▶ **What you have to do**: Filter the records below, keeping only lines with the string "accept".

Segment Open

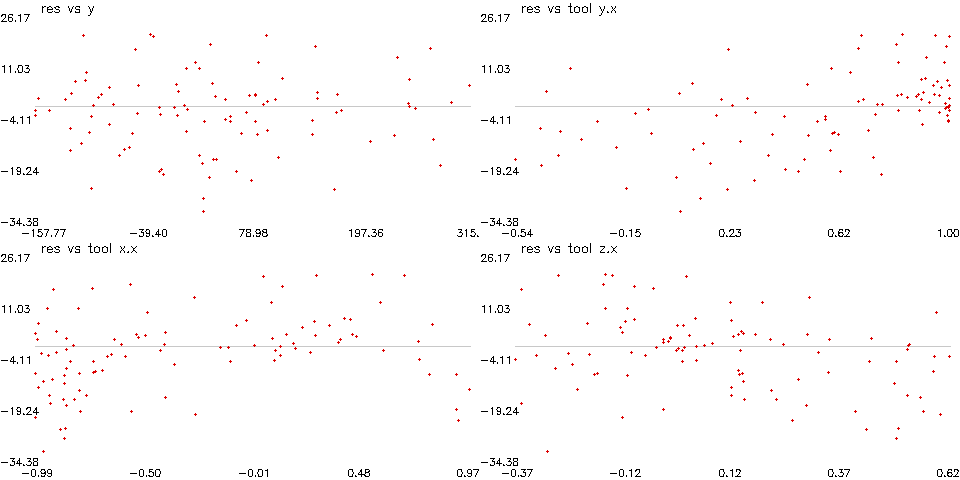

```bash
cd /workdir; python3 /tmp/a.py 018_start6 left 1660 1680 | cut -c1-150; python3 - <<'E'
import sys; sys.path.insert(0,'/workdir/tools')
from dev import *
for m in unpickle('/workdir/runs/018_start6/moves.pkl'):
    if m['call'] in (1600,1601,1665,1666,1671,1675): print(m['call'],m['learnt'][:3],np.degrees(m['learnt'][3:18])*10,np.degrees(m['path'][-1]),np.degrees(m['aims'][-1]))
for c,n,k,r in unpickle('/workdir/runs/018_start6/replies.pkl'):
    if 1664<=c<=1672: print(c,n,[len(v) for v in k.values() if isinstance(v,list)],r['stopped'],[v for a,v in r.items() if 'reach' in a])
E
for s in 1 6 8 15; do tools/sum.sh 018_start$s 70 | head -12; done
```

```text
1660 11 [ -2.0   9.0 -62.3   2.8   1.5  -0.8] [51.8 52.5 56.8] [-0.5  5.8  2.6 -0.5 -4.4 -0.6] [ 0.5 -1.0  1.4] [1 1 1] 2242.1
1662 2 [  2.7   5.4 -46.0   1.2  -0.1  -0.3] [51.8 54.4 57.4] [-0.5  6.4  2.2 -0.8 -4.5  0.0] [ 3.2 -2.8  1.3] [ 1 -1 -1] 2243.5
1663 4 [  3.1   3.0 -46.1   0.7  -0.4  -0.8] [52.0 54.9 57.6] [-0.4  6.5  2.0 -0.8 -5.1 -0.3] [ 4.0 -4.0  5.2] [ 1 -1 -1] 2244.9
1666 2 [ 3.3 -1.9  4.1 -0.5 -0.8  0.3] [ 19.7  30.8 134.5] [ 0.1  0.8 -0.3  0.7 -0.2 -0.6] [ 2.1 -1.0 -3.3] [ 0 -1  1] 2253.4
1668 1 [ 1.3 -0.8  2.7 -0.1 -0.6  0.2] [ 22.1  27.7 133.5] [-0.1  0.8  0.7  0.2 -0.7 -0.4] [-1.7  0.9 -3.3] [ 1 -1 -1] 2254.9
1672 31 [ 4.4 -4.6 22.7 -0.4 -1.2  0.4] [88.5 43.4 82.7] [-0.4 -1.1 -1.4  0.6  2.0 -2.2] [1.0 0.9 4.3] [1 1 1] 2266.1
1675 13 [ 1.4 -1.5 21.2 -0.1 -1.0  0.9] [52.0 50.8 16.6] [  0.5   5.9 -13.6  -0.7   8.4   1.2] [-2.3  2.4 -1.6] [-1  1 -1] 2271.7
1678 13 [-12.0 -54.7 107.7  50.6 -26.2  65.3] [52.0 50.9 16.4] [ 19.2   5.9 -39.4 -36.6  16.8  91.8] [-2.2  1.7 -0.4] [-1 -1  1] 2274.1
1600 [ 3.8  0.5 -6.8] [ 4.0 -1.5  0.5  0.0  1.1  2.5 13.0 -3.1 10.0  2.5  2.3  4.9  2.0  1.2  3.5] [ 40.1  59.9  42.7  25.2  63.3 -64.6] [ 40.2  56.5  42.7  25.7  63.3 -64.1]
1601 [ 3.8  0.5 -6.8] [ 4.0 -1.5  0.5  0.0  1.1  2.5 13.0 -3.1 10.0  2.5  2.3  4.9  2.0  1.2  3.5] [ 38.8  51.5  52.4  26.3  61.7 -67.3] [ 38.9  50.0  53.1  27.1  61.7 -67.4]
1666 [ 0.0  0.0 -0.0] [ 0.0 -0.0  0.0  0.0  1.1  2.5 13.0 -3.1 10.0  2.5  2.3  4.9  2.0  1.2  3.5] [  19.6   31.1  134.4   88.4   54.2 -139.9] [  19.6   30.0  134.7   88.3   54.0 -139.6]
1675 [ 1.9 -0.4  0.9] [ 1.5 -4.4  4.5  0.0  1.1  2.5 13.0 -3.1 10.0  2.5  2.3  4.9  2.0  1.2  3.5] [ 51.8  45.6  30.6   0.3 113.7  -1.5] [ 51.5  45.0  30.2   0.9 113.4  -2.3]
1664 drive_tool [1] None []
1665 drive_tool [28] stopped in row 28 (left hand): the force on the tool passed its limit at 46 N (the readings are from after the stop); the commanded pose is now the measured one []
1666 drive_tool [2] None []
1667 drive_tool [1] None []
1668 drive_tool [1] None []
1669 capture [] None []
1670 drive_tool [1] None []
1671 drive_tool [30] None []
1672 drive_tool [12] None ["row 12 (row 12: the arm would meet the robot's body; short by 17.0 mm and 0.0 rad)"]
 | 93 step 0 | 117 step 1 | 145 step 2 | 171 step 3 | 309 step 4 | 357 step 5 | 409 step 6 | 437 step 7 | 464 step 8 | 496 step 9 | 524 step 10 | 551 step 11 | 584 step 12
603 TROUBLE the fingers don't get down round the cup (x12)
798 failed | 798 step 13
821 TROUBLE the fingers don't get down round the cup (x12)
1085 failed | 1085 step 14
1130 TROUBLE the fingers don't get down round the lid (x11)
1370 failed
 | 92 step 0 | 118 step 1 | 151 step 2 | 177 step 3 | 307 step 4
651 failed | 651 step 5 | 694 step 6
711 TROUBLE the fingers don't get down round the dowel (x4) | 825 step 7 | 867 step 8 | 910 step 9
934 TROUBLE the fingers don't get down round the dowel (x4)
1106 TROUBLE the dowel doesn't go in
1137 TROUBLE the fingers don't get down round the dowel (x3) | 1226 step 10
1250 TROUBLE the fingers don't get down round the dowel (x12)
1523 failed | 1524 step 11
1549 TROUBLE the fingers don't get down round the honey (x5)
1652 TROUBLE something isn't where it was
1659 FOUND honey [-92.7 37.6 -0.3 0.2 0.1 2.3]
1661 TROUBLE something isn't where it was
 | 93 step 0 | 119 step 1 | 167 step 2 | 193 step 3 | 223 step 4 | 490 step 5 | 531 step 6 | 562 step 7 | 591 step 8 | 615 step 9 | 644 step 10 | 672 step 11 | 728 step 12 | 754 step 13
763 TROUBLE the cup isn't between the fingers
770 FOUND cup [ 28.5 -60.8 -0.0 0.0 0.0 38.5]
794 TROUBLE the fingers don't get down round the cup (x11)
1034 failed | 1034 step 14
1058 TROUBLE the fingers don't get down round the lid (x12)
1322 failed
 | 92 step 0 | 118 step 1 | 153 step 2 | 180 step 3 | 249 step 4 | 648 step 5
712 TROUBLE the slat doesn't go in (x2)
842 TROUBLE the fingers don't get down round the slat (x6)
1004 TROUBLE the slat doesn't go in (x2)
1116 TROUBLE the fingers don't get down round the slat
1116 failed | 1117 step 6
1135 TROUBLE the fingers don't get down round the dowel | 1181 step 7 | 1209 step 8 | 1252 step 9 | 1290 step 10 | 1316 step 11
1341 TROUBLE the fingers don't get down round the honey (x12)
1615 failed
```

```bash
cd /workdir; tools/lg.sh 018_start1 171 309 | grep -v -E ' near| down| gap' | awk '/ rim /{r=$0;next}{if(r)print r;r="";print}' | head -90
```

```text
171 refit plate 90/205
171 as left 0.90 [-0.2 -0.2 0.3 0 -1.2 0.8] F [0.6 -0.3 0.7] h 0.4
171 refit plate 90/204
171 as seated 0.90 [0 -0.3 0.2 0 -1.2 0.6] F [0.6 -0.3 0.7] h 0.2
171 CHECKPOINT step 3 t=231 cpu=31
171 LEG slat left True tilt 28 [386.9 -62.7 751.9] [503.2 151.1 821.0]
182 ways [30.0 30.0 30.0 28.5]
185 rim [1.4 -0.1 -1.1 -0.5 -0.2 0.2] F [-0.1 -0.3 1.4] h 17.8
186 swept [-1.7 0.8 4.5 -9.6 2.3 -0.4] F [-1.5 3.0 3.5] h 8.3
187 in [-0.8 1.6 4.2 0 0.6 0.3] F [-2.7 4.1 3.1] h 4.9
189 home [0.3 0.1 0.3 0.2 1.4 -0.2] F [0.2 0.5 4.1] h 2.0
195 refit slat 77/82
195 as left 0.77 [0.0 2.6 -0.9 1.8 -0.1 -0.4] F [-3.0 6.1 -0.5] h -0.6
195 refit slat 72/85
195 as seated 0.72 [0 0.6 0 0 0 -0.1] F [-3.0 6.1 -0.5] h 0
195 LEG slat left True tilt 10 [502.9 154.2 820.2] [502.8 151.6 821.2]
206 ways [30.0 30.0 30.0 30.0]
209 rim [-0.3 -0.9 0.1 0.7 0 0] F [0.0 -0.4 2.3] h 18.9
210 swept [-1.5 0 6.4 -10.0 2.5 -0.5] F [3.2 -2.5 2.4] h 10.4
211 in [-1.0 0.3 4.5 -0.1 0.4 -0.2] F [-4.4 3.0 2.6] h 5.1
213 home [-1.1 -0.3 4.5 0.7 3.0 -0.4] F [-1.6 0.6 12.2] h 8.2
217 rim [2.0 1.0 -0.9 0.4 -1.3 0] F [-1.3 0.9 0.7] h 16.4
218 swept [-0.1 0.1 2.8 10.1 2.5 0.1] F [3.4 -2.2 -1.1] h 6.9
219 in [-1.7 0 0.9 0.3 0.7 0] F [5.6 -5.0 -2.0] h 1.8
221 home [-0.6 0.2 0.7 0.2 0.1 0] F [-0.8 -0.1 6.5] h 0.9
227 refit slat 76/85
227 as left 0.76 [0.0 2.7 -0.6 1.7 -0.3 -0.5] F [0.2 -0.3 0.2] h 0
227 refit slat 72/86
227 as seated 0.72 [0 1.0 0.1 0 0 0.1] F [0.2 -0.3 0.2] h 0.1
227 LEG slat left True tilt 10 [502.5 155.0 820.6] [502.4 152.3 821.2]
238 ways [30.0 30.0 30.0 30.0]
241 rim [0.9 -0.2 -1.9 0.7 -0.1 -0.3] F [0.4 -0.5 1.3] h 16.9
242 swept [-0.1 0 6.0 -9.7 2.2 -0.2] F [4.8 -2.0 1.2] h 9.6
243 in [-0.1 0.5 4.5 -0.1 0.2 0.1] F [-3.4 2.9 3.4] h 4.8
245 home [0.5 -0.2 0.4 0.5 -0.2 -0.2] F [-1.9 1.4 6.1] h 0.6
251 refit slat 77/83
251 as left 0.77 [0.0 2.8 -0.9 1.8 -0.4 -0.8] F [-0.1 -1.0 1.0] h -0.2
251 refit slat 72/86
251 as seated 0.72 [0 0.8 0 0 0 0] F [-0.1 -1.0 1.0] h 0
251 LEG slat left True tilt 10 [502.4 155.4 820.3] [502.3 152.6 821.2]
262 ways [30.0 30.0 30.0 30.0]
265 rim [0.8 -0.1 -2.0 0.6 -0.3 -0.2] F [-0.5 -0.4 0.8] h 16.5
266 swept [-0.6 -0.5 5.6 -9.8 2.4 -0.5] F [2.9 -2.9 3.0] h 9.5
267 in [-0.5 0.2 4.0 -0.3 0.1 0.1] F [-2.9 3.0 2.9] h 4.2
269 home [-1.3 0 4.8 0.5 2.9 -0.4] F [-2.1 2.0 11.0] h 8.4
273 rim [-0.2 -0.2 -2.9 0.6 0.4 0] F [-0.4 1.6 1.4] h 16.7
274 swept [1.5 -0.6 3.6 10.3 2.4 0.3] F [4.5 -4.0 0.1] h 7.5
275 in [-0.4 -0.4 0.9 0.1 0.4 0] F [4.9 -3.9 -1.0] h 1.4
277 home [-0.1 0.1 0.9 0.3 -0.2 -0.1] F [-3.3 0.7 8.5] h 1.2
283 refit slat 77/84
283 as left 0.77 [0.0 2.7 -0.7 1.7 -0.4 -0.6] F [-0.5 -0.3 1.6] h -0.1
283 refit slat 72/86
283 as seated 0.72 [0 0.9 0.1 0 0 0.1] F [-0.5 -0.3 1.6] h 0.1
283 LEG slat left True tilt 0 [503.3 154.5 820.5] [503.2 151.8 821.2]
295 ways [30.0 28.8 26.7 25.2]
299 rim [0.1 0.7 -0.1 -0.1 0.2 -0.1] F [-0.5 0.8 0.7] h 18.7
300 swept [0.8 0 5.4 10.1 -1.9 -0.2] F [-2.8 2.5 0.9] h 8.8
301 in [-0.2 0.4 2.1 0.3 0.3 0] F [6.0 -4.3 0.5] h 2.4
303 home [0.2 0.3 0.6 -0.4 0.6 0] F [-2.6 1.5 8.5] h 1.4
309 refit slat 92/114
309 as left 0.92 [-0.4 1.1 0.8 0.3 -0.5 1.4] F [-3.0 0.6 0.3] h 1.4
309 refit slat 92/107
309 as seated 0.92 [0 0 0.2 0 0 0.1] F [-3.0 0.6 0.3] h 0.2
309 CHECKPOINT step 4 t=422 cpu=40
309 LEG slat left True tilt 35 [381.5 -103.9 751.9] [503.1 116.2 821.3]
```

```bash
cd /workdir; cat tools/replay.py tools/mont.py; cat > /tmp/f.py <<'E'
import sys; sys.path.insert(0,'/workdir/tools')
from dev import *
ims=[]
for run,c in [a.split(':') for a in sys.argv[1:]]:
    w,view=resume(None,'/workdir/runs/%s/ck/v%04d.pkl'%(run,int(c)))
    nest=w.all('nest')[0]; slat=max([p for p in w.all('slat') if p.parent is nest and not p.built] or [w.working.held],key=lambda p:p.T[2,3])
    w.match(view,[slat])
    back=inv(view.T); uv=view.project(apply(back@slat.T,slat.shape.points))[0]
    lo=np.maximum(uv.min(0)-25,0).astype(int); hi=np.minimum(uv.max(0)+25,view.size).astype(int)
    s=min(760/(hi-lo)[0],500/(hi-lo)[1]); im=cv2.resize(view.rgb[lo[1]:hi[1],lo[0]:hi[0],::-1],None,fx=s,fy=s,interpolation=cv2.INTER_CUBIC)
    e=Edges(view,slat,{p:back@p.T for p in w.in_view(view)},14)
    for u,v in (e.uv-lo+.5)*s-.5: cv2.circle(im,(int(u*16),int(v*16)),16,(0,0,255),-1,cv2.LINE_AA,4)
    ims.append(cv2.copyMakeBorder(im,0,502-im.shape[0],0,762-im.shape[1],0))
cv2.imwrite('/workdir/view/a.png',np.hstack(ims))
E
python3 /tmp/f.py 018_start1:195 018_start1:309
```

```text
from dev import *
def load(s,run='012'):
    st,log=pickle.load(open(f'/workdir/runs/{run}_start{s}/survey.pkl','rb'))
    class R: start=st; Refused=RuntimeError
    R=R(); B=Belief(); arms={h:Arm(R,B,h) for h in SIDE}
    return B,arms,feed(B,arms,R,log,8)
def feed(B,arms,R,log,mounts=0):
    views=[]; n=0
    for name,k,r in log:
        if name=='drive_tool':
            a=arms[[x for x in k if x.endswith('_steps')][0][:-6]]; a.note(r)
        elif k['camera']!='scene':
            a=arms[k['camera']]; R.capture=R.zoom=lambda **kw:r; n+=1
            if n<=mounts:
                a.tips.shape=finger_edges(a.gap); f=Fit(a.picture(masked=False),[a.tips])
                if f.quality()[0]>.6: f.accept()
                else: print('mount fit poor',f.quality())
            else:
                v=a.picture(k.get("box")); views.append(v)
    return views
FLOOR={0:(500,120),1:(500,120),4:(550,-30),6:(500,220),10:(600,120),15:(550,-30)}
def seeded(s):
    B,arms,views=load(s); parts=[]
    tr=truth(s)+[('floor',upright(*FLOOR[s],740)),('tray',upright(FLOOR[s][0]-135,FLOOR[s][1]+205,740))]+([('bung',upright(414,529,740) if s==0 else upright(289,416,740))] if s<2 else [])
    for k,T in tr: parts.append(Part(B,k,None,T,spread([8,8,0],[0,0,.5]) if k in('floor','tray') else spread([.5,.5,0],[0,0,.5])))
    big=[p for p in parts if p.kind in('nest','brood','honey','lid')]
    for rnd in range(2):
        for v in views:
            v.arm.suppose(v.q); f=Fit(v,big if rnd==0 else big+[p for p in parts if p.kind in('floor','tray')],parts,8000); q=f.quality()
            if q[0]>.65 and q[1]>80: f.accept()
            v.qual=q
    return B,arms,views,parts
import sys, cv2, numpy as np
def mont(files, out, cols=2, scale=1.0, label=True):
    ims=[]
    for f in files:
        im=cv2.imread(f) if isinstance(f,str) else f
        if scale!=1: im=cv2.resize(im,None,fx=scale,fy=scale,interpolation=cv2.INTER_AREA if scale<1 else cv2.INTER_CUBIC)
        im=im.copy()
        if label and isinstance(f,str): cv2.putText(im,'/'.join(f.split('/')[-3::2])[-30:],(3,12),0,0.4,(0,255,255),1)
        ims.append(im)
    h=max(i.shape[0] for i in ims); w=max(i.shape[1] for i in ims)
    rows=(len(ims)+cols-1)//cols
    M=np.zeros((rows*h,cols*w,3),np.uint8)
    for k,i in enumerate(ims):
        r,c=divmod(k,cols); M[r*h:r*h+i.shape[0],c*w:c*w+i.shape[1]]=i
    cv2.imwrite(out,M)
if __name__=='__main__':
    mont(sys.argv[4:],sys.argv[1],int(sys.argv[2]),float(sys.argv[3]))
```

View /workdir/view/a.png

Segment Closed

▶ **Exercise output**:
                if f.quality()[0]>.6: f.accept()
            if q[0]>.65 and q[1]>80: f.accept()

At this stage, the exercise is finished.